Reducing VCC-min in SRAM’s
SRAM Optimization Saves Power on SOC’s and Systems
Mobile device designers face the dilemma of reducing power and at the same time maintaining or increasing performance. Consumers will not tolerate increased battery life at the expense of performance. If it were otherwise, designers could simply dial back clock rates. Without this simple cure, the best way to reduce power for longer device operating life is to reduce supply voltage. While this is highly effective, it comes at a price.
The choke point for voltage reduction is usually SRAM. Decreases in supply voltage have an exponential effect on memory error rates. Upsizing bit cell transistors or switching to 8T or 10T configurations can alleviate this, but these approaches will increase area and possibly lead to increased leakage losses in all operating modes.
Once the bit cells are optimized as much as possible, the remaining factor is the efficiency of the power distribution network (PDN). If PDN losses can be minimized this acts as an effective reduction of vcc-min for the entire chip. Improvement in the PDN voltage drop at the worst endpoint will help the entire chip power performance.
Magwel’s resistance network solver, RNi™, is aimed directly at this kind of problem. It reads in the design GDS containing the full PDN. Users can select or define equipotential contacts anywhere on the network. Using information easily obtained from the foundry supplied ITF file for back-end metallization resistivities, RNi™ meshes and then rapidly solves the entire PDN. When it is finished, not only are the endpoint resistances available, but so are the point-to-point (p2p) resistances at all points along the net back to the specified contacts or top-level pads.

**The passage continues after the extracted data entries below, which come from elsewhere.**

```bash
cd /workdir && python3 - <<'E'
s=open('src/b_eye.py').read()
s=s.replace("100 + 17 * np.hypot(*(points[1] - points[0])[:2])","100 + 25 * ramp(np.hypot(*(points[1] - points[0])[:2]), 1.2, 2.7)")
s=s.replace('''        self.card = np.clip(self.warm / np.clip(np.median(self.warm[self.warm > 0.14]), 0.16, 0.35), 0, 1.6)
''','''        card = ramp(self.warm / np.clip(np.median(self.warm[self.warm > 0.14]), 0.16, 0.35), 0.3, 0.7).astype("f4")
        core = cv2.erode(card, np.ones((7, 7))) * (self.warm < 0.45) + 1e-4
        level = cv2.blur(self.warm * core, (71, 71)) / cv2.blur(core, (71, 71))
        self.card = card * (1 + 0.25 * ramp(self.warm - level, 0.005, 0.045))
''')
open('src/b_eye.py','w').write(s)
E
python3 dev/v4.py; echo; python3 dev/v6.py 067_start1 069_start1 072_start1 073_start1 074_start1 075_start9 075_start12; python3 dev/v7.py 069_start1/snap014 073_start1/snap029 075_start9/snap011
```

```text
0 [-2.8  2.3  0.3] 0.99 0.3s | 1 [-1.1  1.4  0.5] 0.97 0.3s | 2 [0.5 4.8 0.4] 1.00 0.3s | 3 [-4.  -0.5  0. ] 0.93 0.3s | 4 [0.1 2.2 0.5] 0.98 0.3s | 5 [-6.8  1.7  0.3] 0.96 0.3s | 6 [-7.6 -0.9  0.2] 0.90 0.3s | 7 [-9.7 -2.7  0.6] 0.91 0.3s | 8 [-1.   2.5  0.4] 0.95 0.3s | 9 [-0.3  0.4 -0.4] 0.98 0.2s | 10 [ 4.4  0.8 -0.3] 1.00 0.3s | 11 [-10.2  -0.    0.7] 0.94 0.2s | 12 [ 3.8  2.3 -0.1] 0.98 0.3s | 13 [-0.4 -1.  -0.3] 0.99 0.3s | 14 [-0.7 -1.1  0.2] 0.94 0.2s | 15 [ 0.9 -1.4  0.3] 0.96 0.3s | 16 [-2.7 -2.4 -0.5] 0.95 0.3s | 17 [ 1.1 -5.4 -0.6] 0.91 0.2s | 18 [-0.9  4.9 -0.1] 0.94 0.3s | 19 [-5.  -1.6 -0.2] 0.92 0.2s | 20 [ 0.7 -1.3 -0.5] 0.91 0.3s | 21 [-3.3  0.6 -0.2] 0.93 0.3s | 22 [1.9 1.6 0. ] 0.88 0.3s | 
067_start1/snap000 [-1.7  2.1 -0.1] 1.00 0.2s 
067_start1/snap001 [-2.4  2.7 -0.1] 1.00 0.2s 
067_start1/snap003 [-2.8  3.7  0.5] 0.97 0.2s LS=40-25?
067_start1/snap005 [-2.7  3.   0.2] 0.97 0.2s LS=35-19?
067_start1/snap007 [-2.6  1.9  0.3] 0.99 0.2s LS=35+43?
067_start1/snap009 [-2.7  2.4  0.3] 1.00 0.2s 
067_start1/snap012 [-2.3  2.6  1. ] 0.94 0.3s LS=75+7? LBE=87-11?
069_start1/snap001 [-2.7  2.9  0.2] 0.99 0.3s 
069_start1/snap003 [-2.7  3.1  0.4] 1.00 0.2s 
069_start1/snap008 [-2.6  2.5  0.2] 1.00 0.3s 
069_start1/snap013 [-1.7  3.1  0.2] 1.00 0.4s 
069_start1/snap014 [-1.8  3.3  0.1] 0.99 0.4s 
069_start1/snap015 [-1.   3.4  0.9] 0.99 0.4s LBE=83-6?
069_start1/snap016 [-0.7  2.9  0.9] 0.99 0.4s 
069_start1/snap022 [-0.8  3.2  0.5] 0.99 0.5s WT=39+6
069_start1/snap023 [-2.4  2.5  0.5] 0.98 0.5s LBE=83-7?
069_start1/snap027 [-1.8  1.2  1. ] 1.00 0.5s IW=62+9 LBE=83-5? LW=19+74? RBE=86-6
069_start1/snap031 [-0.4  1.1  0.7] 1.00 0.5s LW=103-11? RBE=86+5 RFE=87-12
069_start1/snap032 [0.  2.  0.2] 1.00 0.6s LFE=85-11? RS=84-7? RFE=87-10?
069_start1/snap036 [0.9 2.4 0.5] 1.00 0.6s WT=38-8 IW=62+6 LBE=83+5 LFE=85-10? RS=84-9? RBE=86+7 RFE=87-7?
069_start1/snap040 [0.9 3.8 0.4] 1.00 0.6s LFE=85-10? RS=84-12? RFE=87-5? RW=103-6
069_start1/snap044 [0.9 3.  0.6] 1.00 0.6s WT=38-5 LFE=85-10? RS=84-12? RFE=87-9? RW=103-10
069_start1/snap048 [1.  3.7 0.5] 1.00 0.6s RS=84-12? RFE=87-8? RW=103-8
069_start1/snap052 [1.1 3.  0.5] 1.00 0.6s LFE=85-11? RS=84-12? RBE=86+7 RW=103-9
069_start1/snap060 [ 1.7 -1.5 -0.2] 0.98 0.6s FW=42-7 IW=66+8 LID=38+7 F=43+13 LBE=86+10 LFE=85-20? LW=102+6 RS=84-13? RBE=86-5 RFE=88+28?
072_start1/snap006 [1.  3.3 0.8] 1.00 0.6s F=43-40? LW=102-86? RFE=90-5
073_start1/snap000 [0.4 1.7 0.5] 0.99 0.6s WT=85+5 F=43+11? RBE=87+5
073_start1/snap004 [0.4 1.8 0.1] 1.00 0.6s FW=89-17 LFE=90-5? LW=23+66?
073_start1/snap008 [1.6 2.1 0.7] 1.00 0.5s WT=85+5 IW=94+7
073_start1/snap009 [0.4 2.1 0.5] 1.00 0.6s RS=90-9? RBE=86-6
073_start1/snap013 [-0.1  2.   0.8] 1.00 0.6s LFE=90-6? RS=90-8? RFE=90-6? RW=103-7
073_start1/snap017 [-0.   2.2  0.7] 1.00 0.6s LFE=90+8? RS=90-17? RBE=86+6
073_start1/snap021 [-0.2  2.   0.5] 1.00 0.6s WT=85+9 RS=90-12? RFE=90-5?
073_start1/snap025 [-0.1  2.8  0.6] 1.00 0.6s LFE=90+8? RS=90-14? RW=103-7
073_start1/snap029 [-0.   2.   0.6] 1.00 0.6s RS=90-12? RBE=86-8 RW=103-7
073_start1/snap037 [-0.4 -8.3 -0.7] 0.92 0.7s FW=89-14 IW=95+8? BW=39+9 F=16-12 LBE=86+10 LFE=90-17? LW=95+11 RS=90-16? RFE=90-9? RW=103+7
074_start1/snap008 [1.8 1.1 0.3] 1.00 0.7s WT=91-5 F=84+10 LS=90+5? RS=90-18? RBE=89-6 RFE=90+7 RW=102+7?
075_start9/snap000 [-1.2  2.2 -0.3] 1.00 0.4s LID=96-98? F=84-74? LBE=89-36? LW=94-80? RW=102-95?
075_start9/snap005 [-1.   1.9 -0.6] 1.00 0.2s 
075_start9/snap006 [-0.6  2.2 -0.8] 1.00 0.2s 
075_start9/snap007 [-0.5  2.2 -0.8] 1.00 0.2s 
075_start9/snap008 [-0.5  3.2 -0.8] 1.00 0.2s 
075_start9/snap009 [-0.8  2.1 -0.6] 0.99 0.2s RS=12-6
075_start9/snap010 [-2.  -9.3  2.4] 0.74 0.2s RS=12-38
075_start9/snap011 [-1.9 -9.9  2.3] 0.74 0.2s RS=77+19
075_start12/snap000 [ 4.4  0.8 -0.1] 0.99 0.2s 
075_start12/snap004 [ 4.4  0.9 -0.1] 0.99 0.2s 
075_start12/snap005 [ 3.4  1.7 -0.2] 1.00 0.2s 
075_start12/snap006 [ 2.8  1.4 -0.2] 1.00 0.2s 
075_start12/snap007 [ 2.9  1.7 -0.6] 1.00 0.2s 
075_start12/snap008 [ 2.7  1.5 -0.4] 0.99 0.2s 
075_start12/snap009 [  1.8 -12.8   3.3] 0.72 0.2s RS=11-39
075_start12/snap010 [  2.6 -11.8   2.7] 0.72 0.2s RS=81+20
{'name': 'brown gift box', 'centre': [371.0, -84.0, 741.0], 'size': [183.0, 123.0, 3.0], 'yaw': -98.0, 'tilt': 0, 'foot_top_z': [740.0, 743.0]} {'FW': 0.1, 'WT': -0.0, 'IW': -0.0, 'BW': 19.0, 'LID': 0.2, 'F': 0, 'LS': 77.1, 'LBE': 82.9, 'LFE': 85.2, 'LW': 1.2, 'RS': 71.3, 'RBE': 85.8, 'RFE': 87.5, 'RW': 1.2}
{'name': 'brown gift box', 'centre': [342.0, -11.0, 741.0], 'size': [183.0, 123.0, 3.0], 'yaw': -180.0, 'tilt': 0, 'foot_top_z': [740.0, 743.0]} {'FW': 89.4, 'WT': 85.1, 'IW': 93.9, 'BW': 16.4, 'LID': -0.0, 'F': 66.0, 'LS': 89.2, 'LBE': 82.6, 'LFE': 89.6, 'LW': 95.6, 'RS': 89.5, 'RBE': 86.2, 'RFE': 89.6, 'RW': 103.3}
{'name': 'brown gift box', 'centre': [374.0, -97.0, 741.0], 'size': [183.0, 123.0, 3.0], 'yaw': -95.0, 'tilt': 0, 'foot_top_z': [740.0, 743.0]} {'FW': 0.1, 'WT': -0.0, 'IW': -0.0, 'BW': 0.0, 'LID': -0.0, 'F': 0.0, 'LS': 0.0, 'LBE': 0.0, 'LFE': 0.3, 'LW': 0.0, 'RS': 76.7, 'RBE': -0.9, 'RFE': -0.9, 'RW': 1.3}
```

To make it as easy as possible to interpret the results, RNi™ displays the resistance values in its Field View, showing colors to indicated resistance. Mousing over any metal will reveal the numeric resistance value to that point. Usually a designer will set the contacts to be the top-level pads for the net of interest. However, RNi™ has the flexibility to solve for resistances from any arbitrary point in the network. Users can easily create a contact /pad anywhere they choose.
Recently a large Taiwanese memory chip company, made a breakthrough in power efficiency with RNi™. Using RNi™ they were able to reduce the voltage drop by nearly 100mv in their SRAM PDN. Let’s look closer at how RNi™ was helpful in reducing the PDN resistance in critical locations. The main technique consists of visual examination using the Field View in RNi™ to locate endpoints on the first metal layer that are over 10 ohms. This can be done by setting the color scale so that 10 ohms, for instance, is red. Because memory chips only use few metal layers and there is a fixed pitch, when a resistive end point is found it is usually easiest to add parallel wires to the PDN to reduce resistance and carry more current.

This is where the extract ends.